Thursday, February 28, 2008

Global patent body wants India to break walls [India]

The international patent body has invited India to join countries that are working on harmonisation, as this will enable patent procedures to be simplified. The harmonisation effort seems to have hit a roadblock given the two contentious issues raised by India and Brazil, namely those pertaining to genetic resources and traditional knowledge protection.

A panel of experts, including the George Washington University Law School (GWULS) professor Martin J Adelman, US Court of Appeals for the Federal Circuit judge Randall R Rader and Bardehle, Pagenberg, Dost Altenburg and Geissler partner Heinz Bardehle shared wide-ranging perspectives on patents at a press conference here on Wednesday. From seeking a simple system for filing a patent to how India has been “killing” patents and “destroying” efforts to harmonise, these issues were among the key points that were touched upon by the panelists. Prof Adelman said India’s wealth is not dependent on traditional knowledge, but the strides it makes technologically and scientifically apart from stoking the entrepreneurial spirit of its people. Everybody will be richer if India and Brazil recognise that traditional knowledge is not a patent issue. The patent system in India is about to expand in an enormous way.
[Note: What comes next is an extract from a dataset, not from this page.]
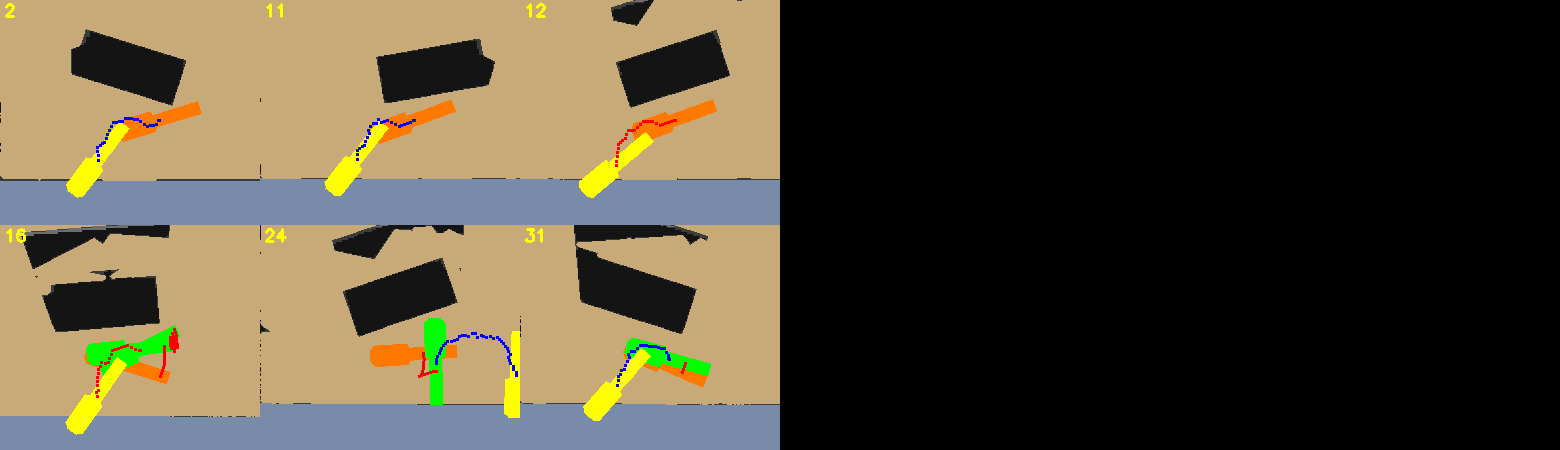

The number of patent applications has more than tripled in recent times. Over 28,000 applications have been filed in the country. The patent examiners have also increased to 150 and given the “work-overload,” approval to have 600 additional examiners in the next five years, are in place, noted Intellectual Property Owners Association executive director Herbert C Wamsley. The patent procedures are under constant process of re-evaluation and the effort is to have a single patent system that will be suitable for all industries. This is needed, especially since it is only fast protection processes that will help industries like IT. “Even before the patent is granted, the technology becomes redundant,” he added. As countries have different systems, the endeavour is to have systems that will be high-quality, timely and cost-effective. This means the focus has to be on bringing harmonisation and uniformity in the patent systems, the experts said. Mr Rader said the world economy is driven by innovation, change and new products are the order of the day. In such a situation, it is imperative that human ingenuity has to get legal protection. Countries like Korea and Taiwan are already creating courts by emulating the models in Japan and the US. Even in the US, statutes to make its patent laws more uniform with the rest of the world, is pending in the Congress. Rather than the first inventor being recognised as the owner of the intellectual property (IP), the attempt is to target the first to disclose it to the public, he added.